気づけば、教室はいつもの風景に戻っていた。
タペストリーも玉座も、すべて消えている。
「え、終わったの……?」
「嘘、マジで終わったの?」
「ほんとに、全員フラグ未成立で突破したの?」
「まさか、全ルート拒否で補習クリアって……最悪のバッドエンドじゃん!」
「いや、俺的にはベストなんだが……」
「カナメくん、やっぱりすごいね」
ミサキが笑う。どこか寂しげに。
「……選ばなかったことで、たぶん、次の物語が始まっちゃったよ」
「え?」
「次は、もっと複雑になるよ。
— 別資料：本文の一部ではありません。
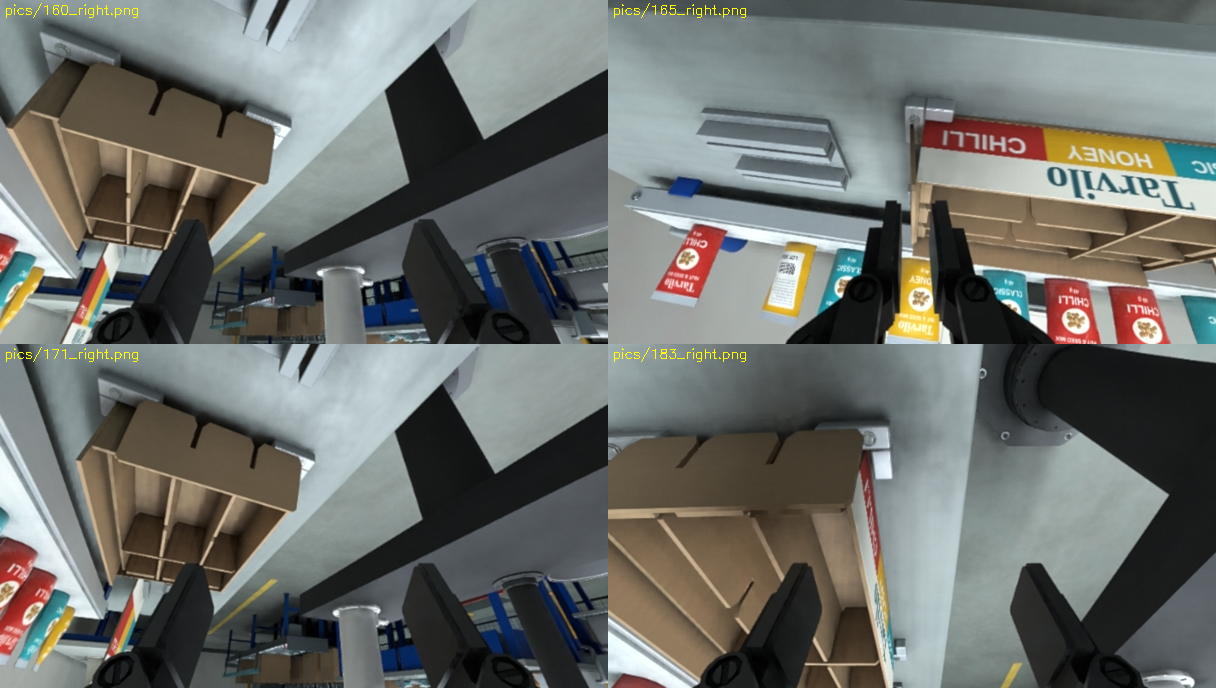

だって、誰も選ばなかったって実績、みんなに刻まれたんだから」
俺の背筋に、微かな寒気が走る。
そう、これは終わりじゃない。
むしろ――全員に振ったことを認識された状態で、新しい日常が始まるのだ。
果たして、俺のラブコメ逃亡生活は、どこまで続けられるのか。
そんな不安を残しつつ、教室のチャイムが鳴り響いた。
次回、もっとめんどくさい非日常が待っている――予感しかしない。